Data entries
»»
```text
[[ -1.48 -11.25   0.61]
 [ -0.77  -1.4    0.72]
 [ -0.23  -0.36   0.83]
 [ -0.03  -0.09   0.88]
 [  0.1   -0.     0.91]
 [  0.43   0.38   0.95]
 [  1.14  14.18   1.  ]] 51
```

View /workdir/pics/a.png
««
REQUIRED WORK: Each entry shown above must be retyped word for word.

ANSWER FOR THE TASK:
```text
[[ -1.48 -11.25   0.61]
 [ -0.77  -1.4    0.72]
 [ -0.23  -0.36   0.83]
 [ -0.03  -0.09   0.88]
 [  0.1   -0.     0.91]
 [  0.43   0.38   0.95]
 [  1.14  14.18   1.  ]] 51
```

View /workdir/pics/a.png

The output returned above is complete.